Kriegspropaganda und Wehrhaftmachung

Hausarbeit (Hauptseminar) 2008 20 Seiten

Pädagogik - Geschichte der Päd.

Leseprobe

Gliederung:

Einleitung

I. Vorbereitende Kriegspädagogik bis zum Ersten Weltkrieg

II. Staatliche Propaganda zur Förderung der Kriegsbegeisterung von Kindern
1. Kriegspropaganda seitens der Schule und ihrer Vertreter
2. Propaganda durch Kinderbücher
3. Die allseitige Propaganda und ihre Funktionen
4. Auswirkungen des Krieges und seiner Propaganda für die Kinder

III. Auswirkungen der Kriegspolitik auf die Jugend
1. Die Schaffung einer vormilitärischen Ausbildung als Mittel der Wehrhaftmachung der Jugend
2. Scheitern der Jugendwehrhaftmachung

Zusammenfassung

Literatur- und Quellenverzeichnis

Einleitung

Der Erste Weltkrieg bedeutete nicht nur einen Wendepunkt in der Geschichte Europas und der Welt, er stellte in vielerlei Hinsicht einen historischen Einschnitt von epochaler Bedeutung dar: Dieser erste totale Krieg in der Geschichte der Menschheit brachte ein bis dahin unvorstellbares Ausmaß an Zerstörung und Leid über weite Teile der Welt. Moderne Waffentechniken, so der Einsatz von Maschinengewehren, Giftgas, Panzern, massiertem Artilleriefeuer und Aufklärungs- und Kampfflugzeugen, sowie moderne Methoden strategischer Kriegsführung änderten das bis dahin gängige Bild vom Krieg, da erstmals auch die Zivilbevölkerung der beteiligten Staaten (mit Ausnahmen wie bspw. der USA) zu unmittelbaren Kriegsopfern des Kriegsgeschehens wurde. So forderte nicht nur der verheerende Stellungskrieg mit Frankreich Opfer in Millionenhöhe, aufgrund des verbitterten Kampfes ohne fühlbare Ergebnisse und die Blockade der Lebensmittel- und Rohstoffzufuhr blutete auch das Heimatland immer stärker aus, indem sich daraufhin Hunger und Kälte breit machten.1

Staat, Wirtschaft und Gesellschaft wurden gänzlich auf die Erreichung militärischer Ziele und die Deckung kriegswirtschaftlicher Erfordernisse ausgerichtet. Dies musste der Obrigkeit notwendig erscheinen, da durch die Unterschätzung der Gegner ein Krieg begonnen hatte, der nicht wie anfangs angenommen Ende des Jahres 1914 mit einem überwältigenden Sieg Deutschlands, vergleichbar mit dem Sieg über Frankreich im Jahre 1871, der den Deutschen enorme Entschädigungszahlungen2 einbrachte, endete. Stattdessen zog sich der Krieg scheinbar endlos hin und die anfängliche Kriegsbegeisterung weiter Teile der Bevölkerung schwenkte um in zunehmende Kriegsmüdigkeit. Um das Volk nun allerdings weiterhin für den Krieg einzunehmen, damit eine größtmögliche Unterstützung und Aufopferung desselben für die Soldaten an und hinter Front gewährleistet war, bedurfte es der Fortführung und dem Ausbau der Kriegspropaganda, welche schon mit der Thronbesteigung Kaiser Wilhelm II. vorbereitet worden war. Stets musste Sorge getragen werden, dass der Krieg allen Widrigkeiten zum Trotz weder an noch hinter der Front aufgegeben wurde.

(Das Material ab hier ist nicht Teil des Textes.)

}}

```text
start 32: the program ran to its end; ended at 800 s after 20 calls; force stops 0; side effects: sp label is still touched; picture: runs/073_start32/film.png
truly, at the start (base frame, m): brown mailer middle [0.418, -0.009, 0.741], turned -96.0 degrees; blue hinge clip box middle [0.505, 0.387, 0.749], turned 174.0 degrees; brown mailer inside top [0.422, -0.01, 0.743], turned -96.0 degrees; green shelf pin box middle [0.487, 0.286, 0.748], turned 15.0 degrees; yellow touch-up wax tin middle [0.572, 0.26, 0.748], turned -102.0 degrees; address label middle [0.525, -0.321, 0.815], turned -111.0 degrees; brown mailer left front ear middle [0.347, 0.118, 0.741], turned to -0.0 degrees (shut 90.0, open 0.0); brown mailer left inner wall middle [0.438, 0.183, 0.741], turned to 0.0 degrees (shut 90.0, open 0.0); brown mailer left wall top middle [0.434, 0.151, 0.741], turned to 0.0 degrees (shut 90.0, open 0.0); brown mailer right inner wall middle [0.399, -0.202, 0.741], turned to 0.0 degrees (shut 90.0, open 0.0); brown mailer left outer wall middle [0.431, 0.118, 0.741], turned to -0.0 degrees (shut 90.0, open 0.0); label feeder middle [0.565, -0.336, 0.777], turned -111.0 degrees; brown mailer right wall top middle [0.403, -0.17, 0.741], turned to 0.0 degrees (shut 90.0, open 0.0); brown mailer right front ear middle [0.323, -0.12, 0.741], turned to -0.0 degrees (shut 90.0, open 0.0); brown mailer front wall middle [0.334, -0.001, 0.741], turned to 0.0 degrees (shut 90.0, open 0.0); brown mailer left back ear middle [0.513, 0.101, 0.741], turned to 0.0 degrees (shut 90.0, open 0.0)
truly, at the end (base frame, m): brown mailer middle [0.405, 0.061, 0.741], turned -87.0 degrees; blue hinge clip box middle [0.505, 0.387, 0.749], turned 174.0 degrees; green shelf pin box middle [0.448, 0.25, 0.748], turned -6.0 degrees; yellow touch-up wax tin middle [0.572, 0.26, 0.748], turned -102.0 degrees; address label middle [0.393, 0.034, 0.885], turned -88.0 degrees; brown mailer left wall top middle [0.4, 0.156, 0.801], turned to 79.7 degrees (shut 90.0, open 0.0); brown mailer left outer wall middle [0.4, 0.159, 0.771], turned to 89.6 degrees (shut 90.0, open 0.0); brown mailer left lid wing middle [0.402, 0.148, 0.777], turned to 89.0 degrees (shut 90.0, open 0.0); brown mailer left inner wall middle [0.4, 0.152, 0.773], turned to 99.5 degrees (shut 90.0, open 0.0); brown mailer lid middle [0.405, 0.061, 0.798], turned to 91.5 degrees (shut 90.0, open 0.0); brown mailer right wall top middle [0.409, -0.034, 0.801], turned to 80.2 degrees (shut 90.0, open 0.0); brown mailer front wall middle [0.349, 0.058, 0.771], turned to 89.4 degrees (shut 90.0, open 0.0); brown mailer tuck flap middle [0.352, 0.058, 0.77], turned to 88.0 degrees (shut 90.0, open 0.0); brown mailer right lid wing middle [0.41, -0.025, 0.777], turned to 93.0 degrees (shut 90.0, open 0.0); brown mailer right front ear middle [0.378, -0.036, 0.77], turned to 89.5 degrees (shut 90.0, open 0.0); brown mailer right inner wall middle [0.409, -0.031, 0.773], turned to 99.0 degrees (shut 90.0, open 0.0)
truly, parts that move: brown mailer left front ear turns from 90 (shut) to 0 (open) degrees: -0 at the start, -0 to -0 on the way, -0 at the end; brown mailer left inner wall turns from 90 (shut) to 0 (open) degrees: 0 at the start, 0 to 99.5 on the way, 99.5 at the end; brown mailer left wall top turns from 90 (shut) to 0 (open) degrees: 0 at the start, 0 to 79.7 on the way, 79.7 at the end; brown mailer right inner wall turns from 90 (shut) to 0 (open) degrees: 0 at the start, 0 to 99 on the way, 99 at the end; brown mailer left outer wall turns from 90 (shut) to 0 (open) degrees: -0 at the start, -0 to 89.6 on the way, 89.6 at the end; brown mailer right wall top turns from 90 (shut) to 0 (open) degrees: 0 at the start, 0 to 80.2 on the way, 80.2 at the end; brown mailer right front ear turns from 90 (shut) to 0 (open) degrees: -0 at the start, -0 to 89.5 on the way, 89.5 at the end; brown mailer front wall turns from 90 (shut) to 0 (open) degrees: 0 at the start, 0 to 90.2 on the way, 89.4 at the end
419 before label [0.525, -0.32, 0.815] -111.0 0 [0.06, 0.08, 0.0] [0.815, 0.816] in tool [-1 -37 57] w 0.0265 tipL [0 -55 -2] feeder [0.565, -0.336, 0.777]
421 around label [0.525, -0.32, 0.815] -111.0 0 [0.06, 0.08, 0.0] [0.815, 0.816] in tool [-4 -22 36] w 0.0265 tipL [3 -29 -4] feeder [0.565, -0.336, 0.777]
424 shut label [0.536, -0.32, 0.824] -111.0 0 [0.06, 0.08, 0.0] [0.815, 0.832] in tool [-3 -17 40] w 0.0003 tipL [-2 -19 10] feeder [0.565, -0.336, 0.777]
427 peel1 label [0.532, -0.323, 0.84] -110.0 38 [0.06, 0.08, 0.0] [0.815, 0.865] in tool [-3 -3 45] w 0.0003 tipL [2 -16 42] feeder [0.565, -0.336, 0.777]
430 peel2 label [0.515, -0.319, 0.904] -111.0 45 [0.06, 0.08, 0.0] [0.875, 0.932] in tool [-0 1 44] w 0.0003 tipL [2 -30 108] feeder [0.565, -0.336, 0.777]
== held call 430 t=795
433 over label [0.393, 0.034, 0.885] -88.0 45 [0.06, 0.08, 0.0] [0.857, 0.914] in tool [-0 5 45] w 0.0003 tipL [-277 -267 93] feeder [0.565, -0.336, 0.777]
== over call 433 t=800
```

In der vorliegenden Hausarbeit habe Ich es mir nun zum Ziel gesetzt, den Einfluss der Kriegserziehung auf Kinder und Jugendliche zur Zeit des Ersten Weltkrieges näher zu betrachten, um anschließend die Frage zu klären, inwiefern der Kriegsalltag Einfluss auf die schulische und allgemeine Bildung der Kriegsjugend hatte. Dabei werde Ich zunächst auf die Änderungen der Rahmenlehrpläne, die mit der Herrschaft Kaiser Wilhelms II. einhergingen, befassen, bevor Ich mich den staatlichen Maßnahmen, der Ausnutzung und Propaganda gegenüber Kindern und Jugendlichen in Schulen und Freizeit während des Krieges zuwende.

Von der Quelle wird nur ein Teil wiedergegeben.